Trump started this fight by recklessly ordering the assassination of a senior Iranian government official. The Trump administration now seeks to shape events in the region to best support a direct confrontation with Iran. Such an outcome is not in Iran’s best interests. Instead, they will erode Trump’s political base by embarrassing him in Iraq and with ISIS. Iran will respond, that much can be assured. But the time and place will be of their choosing, when the U.S. expects it least.

For myself, I see no point in absorbing punishment to show good will. But that is only a first approximation. We here know virtually nothing of what is known both in Washington and Teheran. This is where we are and this is what these analysts think, but the future remains unknown as it always is. The only certainty is that whatever Trump does the Democrats, and the media, will insist it was the wrong thing to have done.
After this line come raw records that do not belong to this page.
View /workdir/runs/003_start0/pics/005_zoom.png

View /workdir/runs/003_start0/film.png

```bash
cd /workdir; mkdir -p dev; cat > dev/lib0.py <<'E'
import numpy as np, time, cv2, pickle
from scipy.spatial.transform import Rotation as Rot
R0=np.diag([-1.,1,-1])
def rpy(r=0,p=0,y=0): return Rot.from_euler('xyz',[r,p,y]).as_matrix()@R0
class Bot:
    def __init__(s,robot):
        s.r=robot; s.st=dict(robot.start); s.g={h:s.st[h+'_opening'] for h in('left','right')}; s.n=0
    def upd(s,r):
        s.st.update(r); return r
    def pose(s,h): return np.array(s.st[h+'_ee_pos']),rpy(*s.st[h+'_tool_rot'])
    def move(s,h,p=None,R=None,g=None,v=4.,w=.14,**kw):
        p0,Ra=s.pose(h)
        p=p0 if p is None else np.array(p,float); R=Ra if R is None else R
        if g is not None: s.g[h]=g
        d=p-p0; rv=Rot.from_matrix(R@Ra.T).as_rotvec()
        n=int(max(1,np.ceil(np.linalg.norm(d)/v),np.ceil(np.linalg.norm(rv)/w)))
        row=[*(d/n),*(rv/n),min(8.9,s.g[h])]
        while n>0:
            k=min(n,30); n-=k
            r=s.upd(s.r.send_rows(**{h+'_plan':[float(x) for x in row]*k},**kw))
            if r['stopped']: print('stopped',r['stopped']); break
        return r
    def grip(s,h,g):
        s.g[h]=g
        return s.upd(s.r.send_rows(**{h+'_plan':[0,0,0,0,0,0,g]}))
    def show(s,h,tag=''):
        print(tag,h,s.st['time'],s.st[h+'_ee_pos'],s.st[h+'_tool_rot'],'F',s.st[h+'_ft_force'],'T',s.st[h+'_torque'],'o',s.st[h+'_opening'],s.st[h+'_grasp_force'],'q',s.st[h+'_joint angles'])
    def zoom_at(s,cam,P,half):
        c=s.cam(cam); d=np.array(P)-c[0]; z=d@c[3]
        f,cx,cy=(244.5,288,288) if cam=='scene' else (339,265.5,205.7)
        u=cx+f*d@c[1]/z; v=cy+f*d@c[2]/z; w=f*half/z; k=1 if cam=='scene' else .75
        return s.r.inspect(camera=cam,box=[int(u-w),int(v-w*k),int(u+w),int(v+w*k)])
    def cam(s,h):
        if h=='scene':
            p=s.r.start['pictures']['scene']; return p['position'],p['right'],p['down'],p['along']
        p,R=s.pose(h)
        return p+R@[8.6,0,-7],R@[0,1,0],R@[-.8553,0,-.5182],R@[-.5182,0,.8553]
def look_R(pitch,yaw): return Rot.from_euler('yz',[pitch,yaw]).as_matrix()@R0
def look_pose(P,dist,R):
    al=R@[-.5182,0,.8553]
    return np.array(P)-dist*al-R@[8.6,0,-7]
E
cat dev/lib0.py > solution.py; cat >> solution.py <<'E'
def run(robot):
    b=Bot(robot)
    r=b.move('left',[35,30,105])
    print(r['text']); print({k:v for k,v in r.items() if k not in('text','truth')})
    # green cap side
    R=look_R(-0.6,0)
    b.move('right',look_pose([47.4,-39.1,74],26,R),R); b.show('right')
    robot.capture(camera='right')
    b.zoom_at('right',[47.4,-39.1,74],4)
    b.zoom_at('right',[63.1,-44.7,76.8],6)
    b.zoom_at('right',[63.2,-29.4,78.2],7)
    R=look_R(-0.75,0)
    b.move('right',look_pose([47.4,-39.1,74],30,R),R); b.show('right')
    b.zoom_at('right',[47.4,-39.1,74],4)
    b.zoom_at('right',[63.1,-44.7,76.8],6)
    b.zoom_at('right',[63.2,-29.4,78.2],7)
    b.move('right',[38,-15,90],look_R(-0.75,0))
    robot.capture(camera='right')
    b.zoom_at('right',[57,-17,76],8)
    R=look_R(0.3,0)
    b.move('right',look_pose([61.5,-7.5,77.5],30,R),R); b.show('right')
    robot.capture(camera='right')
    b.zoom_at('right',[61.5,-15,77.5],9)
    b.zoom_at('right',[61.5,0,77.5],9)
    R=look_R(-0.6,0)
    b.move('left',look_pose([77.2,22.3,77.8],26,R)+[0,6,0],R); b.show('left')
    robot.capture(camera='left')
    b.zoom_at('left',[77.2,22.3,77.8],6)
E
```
Plus this: PETRAEUS ON SOLEIMANI:

Two short questions for what’s next, Gen. Petraeus — US remaining in Iraq, and war with Iran. What’s your best guess?

Well, I think one of the questions is, “What will the diplomatic ramifications of this be?” And again, there have been celebrations in some places in Iraq at the loss of Qasem Soleimani. So, again, there’s no tears being shed in certain parts of the country. And one has to ask what happens in the wake of the killing of the individual who had a veto, virtually, over the leadership of Iraq. What transpires now depends on the calculations of all these different elements. And certainly the US, I would assume, is considering diplomatic initiatives as well, reaching out and saying, “Okay. Does that send a sufficient message of our seriousness? Now, would you like to return to the table?” Or does Iran accelerate the nuclear program, which would, of course, precipitate something further from the United States? Very likely. So lots of calculations here. And I think we’re still very early in the deliberations on all the different ramifications of this very significant action.

And this: Lindsey Graham Has a Message for Iran: If They Retaliate, We Will Hit What They Can’t Afford to Lose:

“To the Iranian government: If you want to stay in the oil business leave America and our allies alone and stop being the largest state sponsor of terrorism in the world,” he continued. Boom. If they lose that, they know they will completely collapse and their own people will run over them.